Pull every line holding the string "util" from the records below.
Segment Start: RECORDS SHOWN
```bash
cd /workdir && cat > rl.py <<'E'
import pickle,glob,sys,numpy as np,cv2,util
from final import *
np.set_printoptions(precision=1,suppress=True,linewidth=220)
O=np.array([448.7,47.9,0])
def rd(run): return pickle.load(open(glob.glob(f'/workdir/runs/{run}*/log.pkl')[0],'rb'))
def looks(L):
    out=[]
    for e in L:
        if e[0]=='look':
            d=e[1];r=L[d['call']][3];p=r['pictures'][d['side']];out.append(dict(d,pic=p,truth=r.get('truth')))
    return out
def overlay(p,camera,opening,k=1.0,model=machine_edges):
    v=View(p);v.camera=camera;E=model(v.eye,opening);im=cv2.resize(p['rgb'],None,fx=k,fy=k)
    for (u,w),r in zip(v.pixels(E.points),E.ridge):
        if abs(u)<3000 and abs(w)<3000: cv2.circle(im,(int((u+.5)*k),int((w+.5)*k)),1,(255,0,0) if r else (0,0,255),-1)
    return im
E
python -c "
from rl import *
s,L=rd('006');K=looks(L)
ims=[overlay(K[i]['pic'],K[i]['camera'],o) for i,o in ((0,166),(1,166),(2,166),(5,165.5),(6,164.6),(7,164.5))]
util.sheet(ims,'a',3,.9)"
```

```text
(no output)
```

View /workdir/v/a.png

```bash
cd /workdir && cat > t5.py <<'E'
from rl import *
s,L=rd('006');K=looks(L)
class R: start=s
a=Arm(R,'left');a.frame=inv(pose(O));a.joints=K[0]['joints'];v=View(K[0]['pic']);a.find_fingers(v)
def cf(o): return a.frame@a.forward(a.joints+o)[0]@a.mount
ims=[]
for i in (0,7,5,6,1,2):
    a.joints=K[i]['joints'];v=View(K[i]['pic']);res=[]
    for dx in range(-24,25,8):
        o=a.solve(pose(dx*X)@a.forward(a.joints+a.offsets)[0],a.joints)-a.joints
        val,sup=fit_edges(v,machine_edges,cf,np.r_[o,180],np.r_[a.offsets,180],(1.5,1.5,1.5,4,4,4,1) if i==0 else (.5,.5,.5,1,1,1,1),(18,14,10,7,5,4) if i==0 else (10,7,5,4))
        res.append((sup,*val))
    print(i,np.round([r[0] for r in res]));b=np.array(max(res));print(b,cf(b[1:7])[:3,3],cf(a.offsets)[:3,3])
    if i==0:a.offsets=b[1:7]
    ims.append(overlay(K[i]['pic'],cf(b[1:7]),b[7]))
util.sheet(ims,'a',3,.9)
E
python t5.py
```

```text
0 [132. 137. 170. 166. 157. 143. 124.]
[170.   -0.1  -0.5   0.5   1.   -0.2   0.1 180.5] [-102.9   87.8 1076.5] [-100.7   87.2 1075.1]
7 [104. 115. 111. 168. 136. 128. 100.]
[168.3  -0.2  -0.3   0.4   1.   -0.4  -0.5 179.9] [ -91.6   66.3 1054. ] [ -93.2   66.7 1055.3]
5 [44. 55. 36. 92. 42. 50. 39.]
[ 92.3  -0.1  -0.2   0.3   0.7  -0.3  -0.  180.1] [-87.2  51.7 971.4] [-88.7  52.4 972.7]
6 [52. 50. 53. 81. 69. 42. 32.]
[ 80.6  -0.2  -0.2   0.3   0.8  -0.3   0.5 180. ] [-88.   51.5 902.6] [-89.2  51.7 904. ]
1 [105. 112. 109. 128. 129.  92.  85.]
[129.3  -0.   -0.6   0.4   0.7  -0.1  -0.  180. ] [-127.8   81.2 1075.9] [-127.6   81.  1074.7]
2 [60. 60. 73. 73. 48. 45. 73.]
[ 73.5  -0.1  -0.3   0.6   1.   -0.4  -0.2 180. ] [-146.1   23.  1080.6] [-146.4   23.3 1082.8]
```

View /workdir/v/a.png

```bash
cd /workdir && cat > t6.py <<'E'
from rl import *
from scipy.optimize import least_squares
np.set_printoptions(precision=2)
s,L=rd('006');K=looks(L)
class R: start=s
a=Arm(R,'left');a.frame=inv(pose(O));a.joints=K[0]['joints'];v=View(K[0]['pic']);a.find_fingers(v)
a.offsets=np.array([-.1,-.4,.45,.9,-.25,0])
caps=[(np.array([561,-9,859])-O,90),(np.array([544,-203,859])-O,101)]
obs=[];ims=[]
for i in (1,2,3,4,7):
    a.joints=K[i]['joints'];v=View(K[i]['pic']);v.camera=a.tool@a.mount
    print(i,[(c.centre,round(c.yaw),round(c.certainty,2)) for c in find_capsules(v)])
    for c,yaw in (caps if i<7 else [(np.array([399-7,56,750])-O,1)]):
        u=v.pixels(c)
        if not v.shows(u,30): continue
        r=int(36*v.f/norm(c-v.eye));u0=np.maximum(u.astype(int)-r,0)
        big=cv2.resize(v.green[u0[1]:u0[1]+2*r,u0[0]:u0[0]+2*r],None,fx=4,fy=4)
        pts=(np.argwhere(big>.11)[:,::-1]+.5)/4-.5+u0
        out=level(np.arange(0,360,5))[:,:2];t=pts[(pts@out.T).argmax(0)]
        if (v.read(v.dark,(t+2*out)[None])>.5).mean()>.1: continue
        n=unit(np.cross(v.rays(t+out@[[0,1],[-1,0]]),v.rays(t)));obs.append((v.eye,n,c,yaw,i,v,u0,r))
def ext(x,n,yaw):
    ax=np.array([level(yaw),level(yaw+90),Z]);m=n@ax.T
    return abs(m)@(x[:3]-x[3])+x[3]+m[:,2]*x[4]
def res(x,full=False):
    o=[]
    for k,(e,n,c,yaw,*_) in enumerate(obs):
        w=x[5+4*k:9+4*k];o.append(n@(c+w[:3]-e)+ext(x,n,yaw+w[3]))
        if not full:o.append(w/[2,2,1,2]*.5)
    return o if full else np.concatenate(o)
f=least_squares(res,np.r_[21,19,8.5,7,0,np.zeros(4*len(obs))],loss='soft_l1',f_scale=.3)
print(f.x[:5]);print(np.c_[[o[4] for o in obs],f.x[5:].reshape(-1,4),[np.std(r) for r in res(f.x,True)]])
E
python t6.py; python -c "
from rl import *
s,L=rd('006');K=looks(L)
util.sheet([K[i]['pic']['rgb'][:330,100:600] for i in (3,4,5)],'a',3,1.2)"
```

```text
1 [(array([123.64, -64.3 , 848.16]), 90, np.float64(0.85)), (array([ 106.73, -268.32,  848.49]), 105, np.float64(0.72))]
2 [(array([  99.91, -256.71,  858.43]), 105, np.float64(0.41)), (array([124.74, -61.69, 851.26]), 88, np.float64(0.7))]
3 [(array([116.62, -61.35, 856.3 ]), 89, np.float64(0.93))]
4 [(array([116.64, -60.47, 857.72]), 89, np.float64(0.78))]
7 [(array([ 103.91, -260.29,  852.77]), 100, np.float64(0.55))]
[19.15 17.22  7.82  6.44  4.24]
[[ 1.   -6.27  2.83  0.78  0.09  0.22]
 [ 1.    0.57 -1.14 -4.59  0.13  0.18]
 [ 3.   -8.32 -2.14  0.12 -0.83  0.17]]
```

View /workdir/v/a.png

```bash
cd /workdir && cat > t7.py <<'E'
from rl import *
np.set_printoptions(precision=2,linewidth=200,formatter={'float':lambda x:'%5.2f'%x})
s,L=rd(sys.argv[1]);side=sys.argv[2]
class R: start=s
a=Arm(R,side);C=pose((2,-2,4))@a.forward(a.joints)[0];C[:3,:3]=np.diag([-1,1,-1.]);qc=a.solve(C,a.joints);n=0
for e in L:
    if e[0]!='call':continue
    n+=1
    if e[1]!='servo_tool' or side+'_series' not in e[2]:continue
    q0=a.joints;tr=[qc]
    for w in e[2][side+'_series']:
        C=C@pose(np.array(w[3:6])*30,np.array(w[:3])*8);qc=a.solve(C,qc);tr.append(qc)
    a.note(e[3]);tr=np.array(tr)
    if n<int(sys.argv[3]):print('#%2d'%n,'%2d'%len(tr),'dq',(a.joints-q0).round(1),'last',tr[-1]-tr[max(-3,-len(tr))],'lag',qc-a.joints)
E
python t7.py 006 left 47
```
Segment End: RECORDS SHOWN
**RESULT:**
import pickle,glob,sys,numpy as np,cv2,util
util.sheet(ims,'a',3,.9)"
util.sheet(ims,'a',3,.9)
util.sheet([K[i]['pic']['rgb'][:330,100:600] for i in (3,4,5)],'a',3,1.2)"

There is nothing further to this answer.